Pour mourir, le monde (quel titre ! emprunté à un poète portugais contemporain de l’action du roman) est un immense roman d’aventures historique, prenant pour cadre un XVIIème siècle spectaculaire, avec ses combats pour la conquête des mers et des colonies lointaines, et ses affrontements épiques entre les empires portugais, espagnols, hollandais et britanniques. Au milieu de ce chaos savamment orchestré, les trois personnages principaux, Marie, Diogo et Fernando, dégagent trois arcs narratifs majeurs sur lesquels viennent se greffer d’autres personnages et d’autres problématiques, qui rendent le livre riche et foisonnant.

C’est une évidence confinant au cliché que de reconnaître la solidité des recherches de Yan Lespoux pour composer l’arrière-plan historique de son premier roman. C’est autre chose d’affirmer qu’une énorme documentation n’est rien sans un grand talent littéraire pour la mettre en valeur et la rendre digeste.

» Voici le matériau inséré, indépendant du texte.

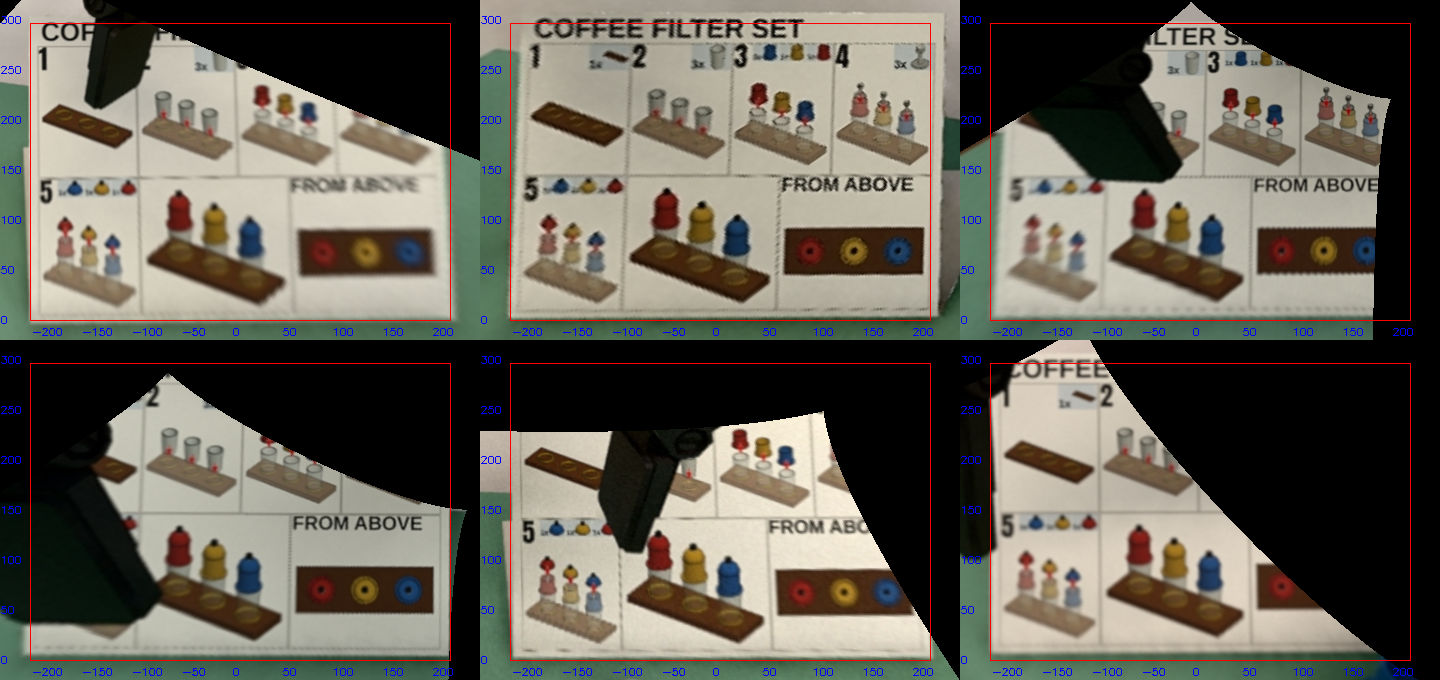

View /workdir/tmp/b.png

Par leur diversité et leur maîtrise impressionnante, les nouvelles de Lespoux regroupées dans son premier livre, Presqu'îles, signalaient déjà que le garçon possédait l’art de l’écriture et de la mise en scène. Dans Pour mourir, le monde, il s’engouffre dans la démesure de ses décors, de ses enjeux, de ses personnages, pour faire battre au vent la puissance et la variété de son style, épiçant le tout d’un humour bien senti, d’une luxuriance dans les descriptions, et d’une volonté de réalisme (la réalité de la vie à bord d’un navire ou de la violence d’un affrontement naval est rendue avec un faste de détails nous propulsant au cœur de l’action) qui n’étouffent jamais la richesse des sentiments et la complexité humaine à l’œuvre.

Pour le dire autrement, et plus clairement, ce que fait Yan Lespoux ici, c’est oser le roman d’aventures dans toute sa splendeur. Oser aussi le roman narratif, le roman de personnages et d’histoire(s) – un geste qui, dans le paysage introspectif de notre littérature française, paraît toujours bizarrement anachronique, à mi-chemin entre l’audace absolue et la facilité un peu vulgaire. (Non mais franchement, raconter des histoires, quelle drôle d’idée !) Pour en trouver, généralement, il faut franchir la frontière menant à la littérature jeunesse, où flamboient des écrivains, Timothée de Fombelle et Pascale Quiviger en tête, à qui la virtuosité romanesque ne fait pas peur.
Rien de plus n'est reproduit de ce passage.